Last July, while implementing the very first major component of the law, the Pre-Existing Condition Insurance Plan program, HHS happily approved state-submitted plans that explicitly covered elective abortions. When National Right to Life threw a spotlight on this development, the administration made a discretionary decision to exclude abortion from the program, although nothing in the PPACA prohibited such abortion coverage.

Laura Murphy of the American Civil Liberties Union said, "What is disappointing is that there is nothing in the law that requires the Obama administration to impose this broad and highly restrictive abortion ban." Nancy-Ann DeParle, the head of the White House Office of Health Reform, assured the pro-abortion activists that the discretionary decision to exclude abortion from the PCIP program "is not a precedent for other programs or policies" under the PPACA.

You can bet on that. The PPACA explicitly authorizes refundable "tax credits" (essentially, entitlement payments that are not related to actual tax liability) to purchase health plans that will cover all abortions -- a sharp break from the principles of the Hyde Amendment. The PPACA authorizes the Office of Personnel Management to administer "multi-state" plans that are implicitly authorized to cover elective abortions. The PPACA provides $9.5 billion in funding for community health centers, which pro-abortion activists have targeted as new abortion-providing sites, without any restriction on the use of these funds for abortion. And the list goes on.

These abortion-expansive provisions would be corrected by enactment of the Protect Life Act (H.R. 358), sponsored by Rep. Joe Pitts (R-Pa.). The bill is closely patterned on the Stupak-Pitts Amendment -- indeed, Prof. Sara Rosenbaum of the George Washington University School of Public Health, testifying against the bill, acknowledged, "I would say this bill would bring health reform into line with what originally was Stupak-Pitts."

The bill also contains important safeguards to prevent health care providers from being penalized for refusing to participate in providing abortions. Such protections are badly needed in the face of accelerating campaigns by groups such as the ACLU and the National Health Law Program to force individual and institutional healthcare providers to choose between providing abortions or abandoning the healing arts.

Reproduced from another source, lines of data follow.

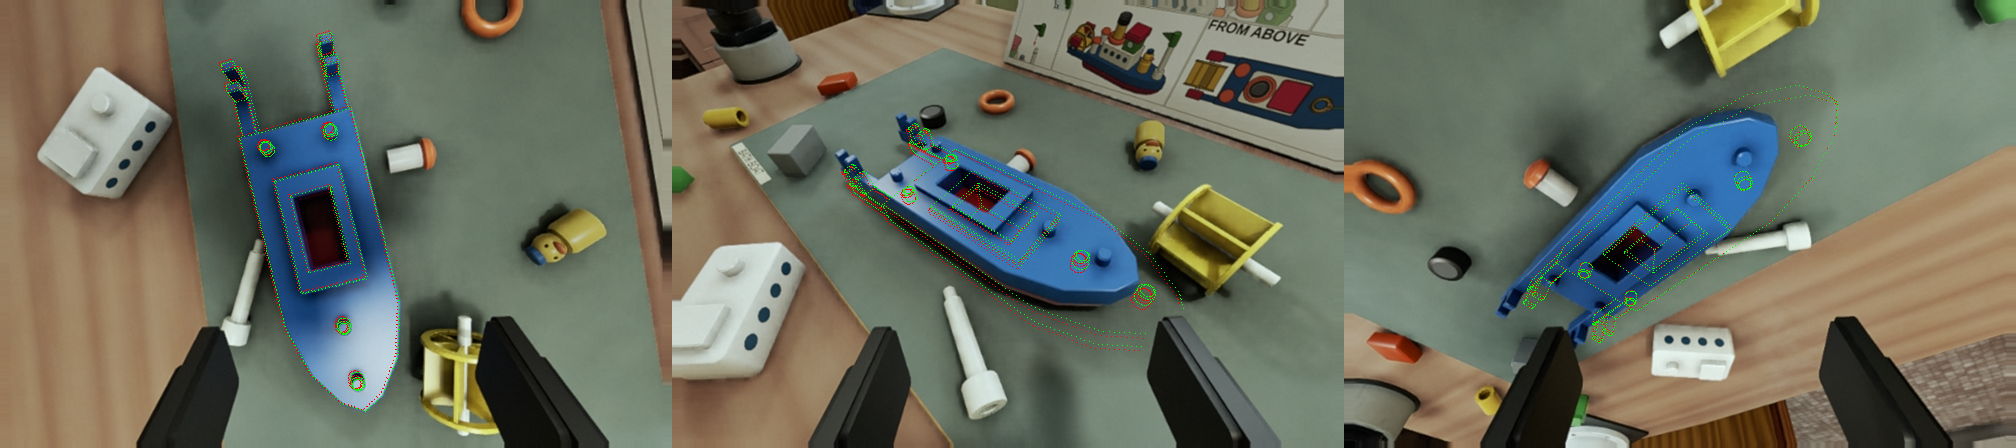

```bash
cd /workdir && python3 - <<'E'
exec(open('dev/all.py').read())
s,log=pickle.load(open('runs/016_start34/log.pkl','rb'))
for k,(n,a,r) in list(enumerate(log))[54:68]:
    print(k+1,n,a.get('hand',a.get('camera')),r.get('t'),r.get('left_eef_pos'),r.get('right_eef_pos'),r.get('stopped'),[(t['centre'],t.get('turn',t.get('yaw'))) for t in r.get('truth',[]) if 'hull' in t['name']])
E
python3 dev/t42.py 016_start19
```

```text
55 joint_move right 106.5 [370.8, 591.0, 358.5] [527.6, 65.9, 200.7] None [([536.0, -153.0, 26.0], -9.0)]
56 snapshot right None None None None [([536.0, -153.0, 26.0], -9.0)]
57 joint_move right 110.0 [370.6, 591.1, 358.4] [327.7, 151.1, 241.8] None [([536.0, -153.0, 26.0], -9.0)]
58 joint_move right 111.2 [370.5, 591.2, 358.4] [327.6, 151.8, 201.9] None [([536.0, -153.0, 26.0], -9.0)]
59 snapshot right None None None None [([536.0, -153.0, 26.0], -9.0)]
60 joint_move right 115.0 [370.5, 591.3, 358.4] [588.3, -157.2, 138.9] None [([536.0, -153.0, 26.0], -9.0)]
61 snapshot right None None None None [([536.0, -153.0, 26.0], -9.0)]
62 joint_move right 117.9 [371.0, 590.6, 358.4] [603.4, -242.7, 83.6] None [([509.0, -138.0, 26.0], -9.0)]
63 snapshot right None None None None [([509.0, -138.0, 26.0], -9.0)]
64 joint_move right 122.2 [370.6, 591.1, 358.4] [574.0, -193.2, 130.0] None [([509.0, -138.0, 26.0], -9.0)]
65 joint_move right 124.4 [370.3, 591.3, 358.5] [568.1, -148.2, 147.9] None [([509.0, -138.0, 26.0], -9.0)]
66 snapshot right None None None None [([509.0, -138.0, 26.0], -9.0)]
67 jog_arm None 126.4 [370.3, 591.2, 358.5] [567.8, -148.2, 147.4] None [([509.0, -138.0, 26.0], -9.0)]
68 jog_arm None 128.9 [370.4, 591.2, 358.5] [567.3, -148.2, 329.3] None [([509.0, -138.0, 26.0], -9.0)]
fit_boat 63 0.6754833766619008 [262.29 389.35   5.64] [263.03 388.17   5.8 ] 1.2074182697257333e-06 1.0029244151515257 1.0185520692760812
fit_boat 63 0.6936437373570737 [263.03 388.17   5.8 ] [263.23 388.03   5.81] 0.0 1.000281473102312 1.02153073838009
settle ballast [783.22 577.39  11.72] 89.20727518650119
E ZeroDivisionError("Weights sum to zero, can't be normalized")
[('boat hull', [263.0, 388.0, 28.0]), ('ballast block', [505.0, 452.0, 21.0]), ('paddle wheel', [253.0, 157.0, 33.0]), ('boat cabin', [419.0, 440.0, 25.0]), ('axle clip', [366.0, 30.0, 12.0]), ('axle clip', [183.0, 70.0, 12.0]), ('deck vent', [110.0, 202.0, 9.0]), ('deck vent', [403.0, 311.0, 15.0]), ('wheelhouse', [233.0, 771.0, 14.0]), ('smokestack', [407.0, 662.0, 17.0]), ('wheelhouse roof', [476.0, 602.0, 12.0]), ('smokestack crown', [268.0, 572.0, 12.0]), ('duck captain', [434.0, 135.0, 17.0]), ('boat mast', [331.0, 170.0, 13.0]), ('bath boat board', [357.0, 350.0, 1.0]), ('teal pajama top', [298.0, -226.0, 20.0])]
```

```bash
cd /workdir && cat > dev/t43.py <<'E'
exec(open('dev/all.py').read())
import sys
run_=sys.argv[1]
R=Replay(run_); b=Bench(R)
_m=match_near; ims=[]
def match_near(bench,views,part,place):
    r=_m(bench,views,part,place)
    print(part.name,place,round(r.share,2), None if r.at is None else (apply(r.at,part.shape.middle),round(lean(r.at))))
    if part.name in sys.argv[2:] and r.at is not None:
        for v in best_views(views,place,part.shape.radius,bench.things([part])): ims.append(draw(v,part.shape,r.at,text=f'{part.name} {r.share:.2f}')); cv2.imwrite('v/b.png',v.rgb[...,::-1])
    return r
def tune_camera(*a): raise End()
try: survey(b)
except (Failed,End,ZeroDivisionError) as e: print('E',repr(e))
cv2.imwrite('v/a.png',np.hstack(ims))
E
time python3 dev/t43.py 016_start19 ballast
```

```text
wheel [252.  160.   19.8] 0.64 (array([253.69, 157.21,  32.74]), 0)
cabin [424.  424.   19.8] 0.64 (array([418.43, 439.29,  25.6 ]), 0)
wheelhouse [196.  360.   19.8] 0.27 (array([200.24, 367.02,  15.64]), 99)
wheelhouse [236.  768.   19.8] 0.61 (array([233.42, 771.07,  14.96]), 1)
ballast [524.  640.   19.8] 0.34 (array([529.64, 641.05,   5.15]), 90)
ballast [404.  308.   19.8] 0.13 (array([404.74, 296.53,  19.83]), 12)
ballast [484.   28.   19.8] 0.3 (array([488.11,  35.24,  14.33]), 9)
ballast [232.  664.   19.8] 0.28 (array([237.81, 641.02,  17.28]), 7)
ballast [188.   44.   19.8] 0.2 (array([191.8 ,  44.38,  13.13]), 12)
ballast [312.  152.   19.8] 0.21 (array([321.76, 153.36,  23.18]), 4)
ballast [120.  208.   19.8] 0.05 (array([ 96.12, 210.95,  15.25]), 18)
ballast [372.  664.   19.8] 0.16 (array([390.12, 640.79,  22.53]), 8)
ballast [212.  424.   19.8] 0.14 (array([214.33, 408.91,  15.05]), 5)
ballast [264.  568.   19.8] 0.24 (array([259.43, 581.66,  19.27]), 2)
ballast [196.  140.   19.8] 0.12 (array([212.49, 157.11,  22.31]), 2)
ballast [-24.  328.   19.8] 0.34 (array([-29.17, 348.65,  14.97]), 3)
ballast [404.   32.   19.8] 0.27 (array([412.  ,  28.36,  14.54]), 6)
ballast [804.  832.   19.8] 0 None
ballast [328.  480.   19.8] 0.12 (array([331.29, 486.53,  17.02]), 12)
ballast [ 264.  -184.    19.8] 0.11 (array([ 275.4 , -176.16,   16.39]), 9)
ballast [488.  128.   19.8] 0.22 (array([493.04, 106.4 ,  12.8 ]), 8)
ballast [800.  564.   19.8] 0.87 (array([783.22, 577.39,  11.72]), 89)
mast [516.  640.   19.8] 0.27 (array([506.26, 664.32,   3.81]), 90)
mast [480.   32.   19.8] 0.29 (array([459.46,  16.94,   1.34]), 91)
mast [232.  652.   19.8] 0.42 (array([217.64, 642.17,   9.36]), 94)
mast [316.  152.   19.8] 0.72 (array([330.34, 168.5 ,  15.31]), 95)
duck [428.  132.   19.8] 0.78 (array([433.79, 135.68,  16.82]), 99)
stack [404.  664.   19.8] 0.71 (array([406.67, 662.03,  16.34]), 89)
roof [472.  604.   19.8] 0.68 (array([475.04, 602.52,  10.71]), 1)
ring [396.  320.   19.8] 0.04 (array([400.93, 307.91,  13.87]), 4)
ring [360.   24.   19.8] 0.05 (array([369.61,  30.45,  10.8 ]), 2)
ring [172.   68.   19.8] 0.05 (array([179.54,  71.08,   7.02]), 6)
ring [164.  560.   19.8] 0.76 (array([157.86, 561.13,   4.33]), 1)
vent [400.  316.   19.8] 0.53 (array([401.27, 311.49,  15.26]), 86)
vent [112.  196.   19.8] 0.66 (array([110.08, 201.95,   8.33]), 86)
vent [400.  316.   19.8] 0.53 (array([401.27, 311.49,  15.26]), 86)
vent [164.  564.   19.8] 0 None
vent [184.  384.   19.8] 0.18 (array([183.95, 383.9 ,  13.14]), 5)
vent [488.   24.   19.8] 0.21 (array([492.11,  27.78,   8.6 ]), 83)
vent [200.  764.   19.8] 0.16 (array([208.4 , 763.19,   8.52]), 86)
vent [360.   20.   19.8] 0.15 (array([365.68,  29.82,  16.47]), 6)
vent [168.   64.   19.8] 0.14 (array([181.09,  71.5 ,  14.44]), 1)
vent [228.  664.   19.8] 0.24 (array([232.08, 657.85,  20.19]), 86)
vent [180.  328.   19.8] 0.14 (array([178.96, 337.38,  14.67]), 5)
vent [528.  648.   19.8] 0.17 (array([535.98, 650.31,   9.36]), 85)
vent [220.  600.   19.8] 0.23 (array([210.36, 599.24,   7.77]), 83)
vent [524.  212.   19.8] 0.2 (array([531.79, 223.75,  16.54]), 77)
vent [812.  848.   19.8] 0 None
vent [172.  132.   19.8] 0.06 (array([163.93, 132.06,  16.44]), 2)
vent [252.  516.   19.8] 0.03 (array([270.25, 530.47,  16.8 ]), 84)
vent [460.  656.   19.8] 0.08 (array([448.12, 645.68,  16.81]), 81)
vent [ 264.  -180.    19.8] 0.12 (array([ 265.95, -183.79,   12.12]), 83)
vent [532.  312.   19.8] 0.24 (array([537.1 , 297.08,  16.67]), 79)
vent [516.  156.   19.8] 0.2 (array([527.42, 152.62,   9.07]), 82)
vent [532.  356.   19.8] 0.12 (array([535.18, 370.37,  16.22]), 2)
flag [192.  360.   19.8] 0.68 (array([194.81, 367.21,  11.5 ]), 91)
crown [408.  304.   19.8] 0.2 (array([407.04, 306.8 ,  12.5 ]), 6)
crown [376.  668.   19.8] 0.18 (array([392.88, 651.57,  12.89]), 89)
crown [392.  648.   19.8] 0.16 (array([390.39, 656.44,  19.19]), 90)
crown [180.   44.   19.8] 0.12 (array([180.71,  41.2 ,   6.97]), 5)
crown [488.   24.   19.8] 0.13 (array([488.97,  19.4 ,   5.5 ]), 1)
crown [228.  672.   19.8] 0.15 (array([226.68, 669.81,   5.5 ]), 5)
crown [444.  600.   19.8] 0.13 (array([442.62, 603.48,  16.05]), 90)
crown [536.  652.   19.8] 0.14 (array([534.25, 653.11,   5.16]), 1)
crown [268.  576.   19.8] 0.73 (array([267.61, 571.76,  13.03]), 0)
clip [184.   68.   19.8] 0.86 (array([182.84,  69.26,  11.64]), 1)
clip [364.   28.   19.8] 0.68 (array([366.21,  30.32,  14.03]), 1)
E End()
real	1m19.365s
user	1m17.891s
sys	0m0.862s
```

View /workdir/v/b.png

What is ultimately needed, however, is a clear, comprehensive, uniform policy to prevent federal subsidies for abortion. This would be provided by enactment of the No Taxpayer Funding for Abortion Act (H.R. 3), introduced by Rep. Chris Smith (R-NJ) and Dan Lipinski (D-Il.), currently with 208 cosponsors. The House Judiciary Committee will mark up H.R. 3 on March 3.

Opponents of these bills have frantically sought to manufacture diversionary issues, such as the claim that the Smith-Lipinski bill contains tax hikes (imaginary), or that the Pitts bill would somehow discourage insurers from covering treatments for injuries caused by abortions (utterly baseless). The core policies contained in these bills have already been in effect for decades for the FEHB program, Medicaid, the military and most other federal health programs, and experience belies the imaginative claims to the opponents.

During the initial congressional debates over federal funding of abortion during the 1970s, the pro-abortion side engaged in similar scare tactics -- claiming, for example, that the Hyde Amendment would result in a huge increase in abortion-related morbidity and mortality. Instead, there was no measurable increase at all -- but, as I noted in recent congressional testimony, another dramatic effect did occur: Well over one million Americans are alive today, who otherwise would have died in federally funded abortions.

According to the Guttmacher Institute, this is a "tragic result." But anyone who advocates "abortion reduction" -- a goal to which even President Obama has given lip service -- should embrace the Pitts and Smith-Lipinski bills to codify and extend the principles and the lifesaving effects of the Hyde Amendment.